27 Jul 2016

DHB pushes to keep murder-accused monitored

12:40 pm on 27 July 2016

Waitemata District Health Board is seeking a court order to permanently monitor a mental health patient accused of murder when his decade-long time limit for detention lapses.

Martin Robert Lyall has been kept at forensic psychiatric unit the Mason Clinic as a special patient after he fatally stabbed Kevan Newman in West Auckland in 2005.

A special patient order keeping him at the unit for a maximum of 10 years expires in December.

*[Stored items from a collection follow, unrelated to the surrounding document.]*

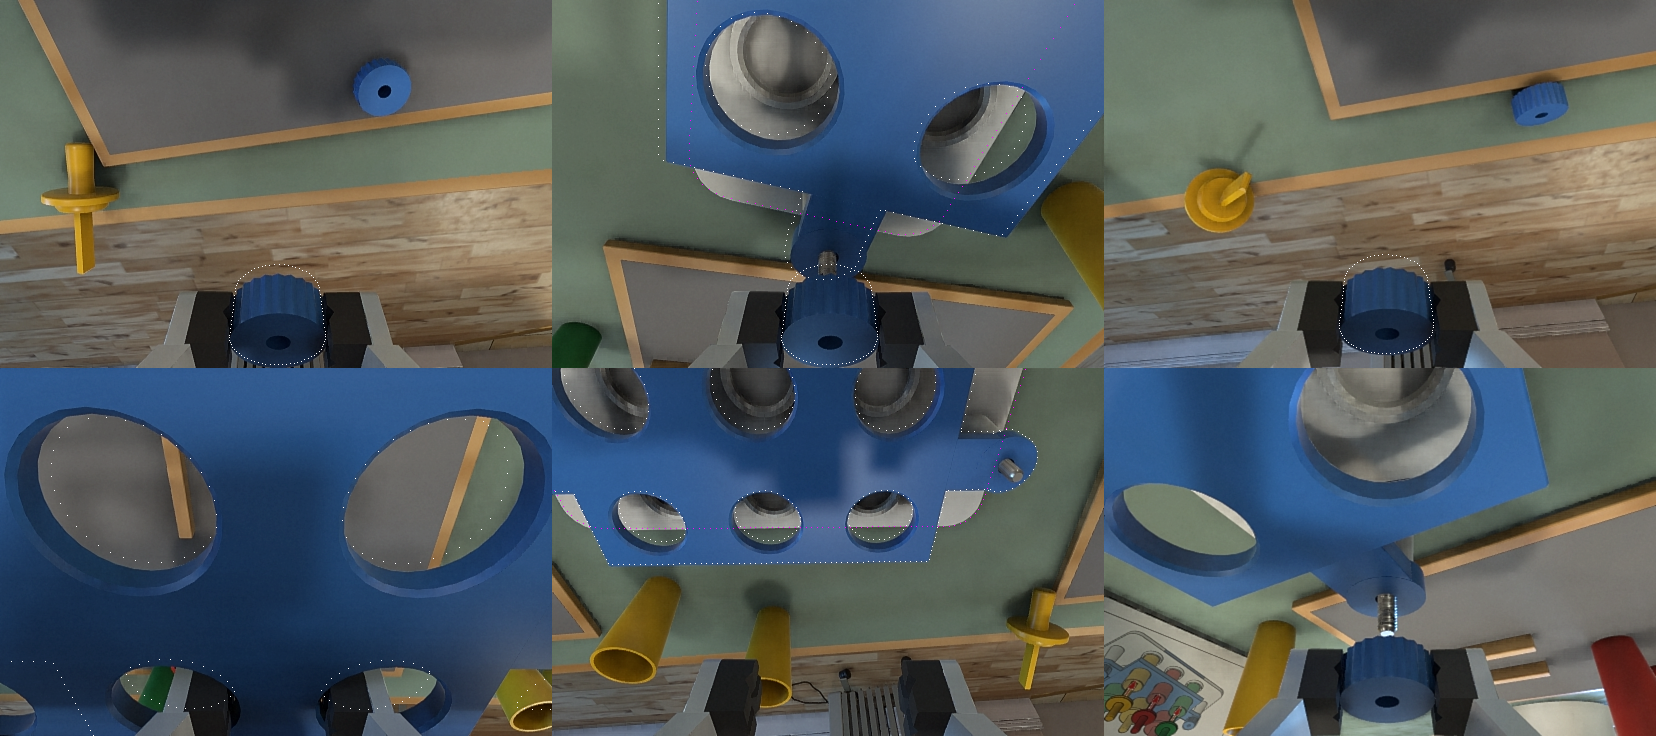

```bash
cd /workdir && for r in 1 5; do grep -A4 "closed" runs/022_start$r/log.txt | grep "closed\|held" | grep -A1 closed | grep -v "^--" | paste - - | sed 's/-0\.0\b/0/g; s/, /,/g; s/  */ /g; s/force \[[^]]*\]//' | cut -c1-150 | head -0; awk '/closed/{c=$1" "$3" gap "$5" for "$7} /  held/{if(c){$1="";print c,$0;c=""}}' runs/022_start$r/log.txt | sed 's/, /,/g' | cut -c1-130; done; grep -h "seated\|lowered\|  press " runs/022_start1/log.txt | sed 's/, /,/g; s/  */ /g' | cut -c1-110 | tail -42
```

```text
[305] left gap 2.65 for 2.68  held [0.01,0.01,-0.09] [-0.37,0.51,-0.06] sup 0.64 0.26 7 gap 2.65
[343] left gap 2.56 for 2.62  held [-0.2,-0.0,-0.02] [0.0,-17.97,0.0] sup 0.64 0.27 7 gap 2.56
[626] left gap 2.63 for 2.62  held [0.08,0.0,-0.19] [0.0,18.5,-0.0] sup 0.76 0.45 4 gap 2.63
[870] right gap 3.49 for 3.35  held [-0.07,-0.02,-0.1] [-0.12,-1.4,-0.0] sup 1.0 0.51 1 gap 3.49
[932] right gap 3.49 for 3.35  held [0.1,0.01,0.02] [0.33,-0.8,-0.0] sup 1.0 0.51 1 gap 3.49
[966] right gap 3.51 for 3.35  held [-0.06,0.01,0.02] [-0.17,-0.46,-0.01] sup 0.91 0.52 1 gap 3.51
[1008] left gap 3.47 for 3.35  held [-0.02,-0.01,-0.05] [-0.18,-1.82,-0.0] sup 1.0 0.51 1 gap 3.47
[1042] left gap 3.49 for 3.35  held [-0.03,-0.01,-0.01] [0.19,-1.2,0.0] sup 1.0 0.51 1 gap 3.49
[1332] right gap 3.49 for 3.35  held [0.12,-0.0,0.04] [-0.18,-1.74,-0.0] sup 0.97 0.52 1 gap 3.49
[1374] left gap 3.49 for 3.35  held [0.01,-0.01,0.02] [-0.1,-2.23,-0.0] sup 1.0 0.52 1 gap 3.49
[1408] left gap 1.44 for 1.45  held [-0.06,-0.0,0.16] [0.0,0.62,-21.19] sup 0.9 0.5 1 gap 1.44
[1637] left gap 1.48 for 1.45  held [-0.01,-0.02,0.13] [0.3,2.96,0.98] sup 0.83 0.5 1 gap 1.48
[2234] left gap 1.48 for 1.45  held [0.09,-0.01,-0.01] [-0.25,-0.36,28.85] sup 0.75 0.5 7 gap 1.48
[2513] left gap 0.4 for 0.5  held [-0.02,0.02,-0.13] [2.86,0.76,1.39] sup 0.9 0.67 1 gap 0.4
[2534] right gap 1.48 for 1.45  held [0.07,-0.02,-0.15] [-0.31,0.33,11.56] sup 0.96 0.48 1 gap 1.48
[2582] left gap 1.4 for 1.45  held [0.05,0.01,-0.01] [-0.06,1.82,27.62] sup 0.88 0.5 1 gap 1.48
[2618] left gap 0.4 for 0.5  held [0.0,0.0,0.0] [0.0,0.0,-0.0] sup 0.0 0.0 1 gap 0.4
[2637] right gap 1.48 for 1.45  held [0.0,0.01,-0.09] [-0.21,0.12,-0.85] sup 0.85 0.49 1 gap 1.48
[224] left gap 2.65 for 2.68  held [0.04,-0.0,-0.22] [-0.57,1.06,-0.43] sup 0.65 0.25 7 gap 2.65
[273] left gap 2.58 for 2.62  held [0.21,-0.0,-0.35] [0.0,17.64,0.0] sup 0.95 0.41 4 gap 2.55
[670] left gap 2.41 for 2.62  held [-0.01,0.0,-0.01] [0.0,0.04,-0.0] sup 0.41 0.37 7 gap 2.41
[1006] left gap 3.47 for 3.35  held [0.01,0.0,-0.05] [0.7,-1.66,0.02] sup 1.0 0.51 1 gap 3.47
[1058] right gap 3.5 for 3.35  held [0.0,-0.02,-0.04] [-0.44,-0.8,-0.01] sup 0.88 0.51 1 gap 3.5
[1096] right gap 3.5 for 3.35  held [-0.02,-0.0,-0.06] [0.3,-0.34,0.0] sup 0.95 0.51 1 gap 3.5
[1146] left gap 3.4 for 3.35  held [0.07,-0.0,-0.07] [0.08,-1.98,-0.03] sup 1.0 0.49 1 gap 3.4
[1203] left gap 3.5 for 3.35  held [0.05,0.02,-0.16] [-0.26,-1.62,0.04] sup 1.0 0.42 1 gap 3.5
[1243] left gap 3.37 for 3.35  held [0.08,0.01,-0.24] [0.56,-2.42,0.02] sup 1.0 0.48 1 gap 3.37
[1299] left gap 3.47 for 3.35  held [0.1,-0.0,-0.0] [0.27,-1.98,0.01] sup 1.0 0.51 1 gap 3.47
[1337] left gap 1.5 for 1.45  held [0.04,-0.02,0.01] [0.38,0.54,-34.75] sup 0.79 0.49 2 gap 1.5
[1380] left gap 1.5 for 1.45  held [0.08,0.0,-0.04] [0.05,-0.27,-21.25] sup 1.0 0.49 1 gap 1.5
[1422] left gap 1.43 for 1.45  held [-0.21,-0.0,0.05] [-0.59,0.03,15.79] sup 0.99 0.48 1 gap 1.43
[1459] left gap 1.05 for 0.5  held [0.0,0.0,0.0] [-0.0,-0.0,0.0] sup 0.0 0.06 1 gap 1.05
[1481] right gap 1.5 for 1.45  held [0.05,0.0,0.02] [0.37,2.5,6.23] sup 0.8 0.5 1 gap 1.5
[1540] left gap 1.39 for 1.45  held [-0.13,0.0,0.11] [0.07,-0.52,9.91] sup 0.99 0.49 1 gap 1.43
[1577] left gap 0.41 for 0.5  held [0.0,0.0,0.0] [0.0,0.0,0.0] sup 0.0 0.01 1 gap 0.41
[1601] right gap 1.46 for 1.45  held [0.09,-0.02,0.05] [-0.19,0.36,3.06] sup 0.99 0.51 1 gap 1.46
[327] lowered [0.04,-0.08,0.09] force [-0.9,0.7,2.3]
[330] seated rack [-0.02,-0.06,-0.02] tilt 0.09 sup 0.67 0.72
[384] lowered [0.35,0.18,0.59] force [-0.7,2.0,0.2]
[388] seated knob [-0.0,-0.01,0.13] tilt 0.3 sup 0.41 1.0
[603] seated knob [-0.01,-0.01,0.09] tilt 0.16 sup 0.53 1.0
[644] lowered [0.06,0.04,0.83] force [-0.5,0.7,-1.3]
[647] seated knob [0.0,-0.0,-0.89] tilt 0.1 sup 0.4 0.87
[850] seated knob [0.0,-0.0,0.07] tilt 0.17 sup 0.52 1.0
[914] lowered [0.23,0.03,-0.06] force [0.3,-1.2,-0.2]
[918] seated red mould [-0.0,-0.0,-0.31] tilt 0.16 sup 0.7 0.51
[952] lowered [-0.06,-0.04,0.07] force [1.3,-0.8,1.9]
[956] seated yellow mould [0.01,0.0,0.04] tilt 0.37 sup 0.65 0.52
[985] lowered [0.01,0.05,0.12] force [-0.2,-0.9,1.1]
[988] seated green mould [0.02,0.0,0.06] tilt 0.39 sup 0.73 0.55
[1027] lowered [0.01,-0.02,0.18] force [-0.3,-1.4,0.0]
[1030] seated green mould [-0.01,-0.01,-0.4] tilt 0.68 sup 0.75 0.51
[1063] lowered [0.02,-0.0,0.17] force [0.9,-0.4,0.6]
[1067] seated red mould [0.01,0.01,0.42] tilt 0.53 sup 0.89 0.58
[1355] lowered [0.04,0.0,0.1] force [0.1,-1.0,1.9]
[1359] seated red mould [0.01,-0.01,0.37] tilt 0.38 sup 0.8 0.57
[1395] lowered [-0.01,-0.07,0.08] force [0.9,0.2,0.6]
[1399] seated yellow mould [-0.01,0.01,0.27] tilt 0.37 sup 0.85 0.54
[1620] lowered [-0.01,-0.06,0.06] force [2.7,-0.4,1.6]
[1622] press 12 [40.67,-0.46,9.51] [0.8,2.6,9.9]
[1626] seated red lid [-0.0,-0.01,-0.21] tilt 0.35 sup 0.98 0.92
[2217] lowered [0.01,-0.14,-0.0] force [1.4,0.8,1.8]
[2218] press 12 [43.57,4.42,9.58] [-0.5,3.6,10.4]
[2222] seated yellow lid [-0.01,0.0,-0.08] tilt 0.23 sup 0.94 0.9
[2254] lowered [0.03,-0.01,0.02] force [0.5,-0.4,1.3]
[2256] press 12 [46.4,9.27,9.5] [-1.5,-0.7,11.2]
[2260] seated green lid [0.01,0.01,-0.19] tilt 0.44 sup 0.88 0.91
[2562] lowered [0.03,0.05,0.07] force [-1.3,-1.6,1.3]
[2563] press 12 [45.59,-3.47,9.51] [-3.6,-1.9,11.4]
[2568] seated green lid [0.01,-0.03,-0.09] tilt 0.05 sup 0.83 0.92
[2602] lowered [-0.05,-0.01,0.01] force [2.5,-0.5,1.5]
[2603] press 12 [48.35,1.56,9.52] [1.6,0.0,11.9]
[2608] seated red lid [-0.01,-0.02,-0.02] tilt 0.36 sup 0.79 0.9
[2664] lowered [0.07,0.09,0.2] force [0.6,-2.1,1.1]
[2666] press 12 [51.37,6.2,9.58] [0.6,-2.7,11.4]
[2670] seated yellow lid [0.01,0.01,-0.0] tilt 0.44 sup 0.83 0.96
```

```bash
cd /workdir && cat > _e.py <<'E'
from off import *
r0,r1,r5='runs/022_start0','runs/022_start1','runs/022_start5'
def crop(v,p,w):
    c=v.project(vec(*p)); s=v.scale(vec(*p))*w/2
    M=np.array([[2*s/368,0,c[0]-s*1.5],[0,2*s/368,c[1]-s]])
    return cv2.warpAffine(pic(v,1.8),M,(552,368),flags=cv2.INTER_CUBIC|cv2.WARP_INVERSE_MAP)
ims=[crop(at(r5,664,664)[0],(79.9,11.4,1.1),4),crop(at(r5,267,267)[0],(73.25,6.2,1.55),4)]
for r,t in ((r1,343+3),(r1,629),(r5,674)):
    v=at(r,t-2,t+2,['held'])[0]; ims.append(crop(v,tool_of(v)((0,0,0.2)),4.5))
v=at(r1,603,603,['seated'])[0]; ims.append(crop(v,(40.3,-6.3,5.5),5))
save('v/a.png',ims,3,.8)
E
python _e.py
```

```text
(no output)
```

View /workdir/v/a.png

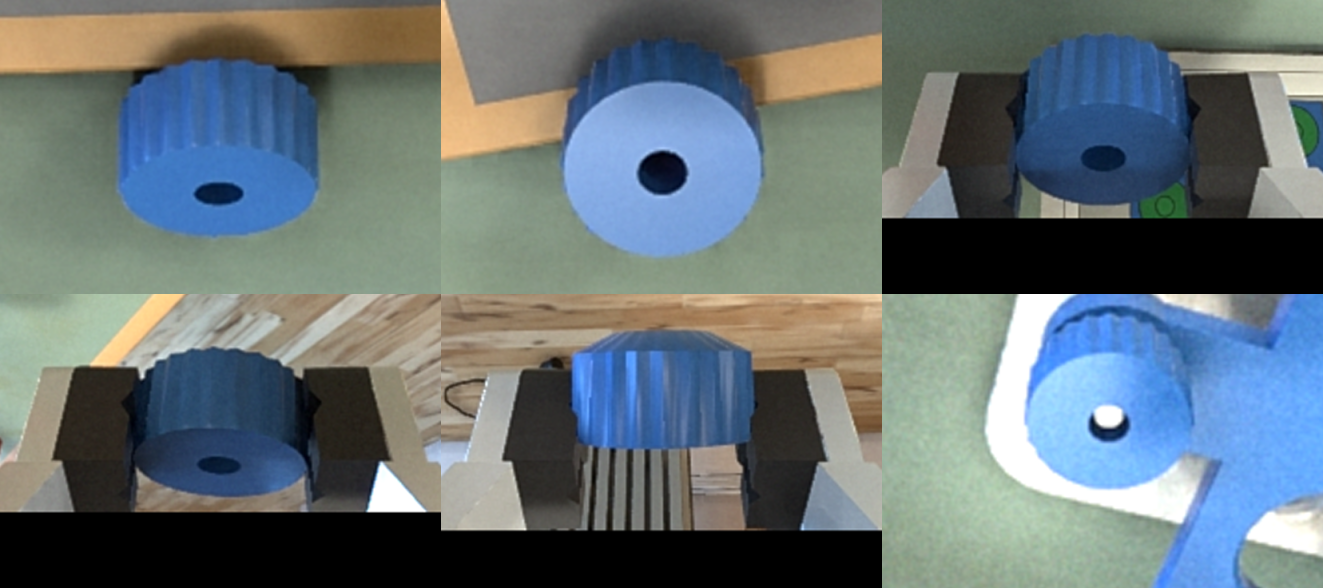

Restricted patient orders are very rare - only eight patients have ever been classed as such, but the Waitemata DHB said its doctors believed it was appropriate in Lyall's case.

Waitemata DHB said it had asked the Ministry of Health's national director of mental health to apply to the court to change Mr Lyall's status from a special to a restricted patient in order to keep him under the care of the Mason Clinic.

Auckland Regional Forensic Psychiatry Services clinical director Jeremy Skipworth said this was the only option.

"Changing Mr Lyall's status from a special patient to a restricted patient is the only mechanism available by law to retain a similar level of clinical and administrative oversight to that which he receives currently as a Special Patient," he said.

The Ministry of Health was now looking at the possibility of applying for a court order.

Without the order Mr Lyall's care would be managed under a compulsory treatment order, which meant there would be no oversight from the Ministry of Health's Director of Mental Health or the Minister of Health, Dr Skipworth said.

The seeking of a restriction order is rarely undertaken, with - only eight patients in the country have been given this status, Dr Skipworth said.

"But it is the opinion of our expert clinicians that it is appropriate in Mr Lyall's case," he said.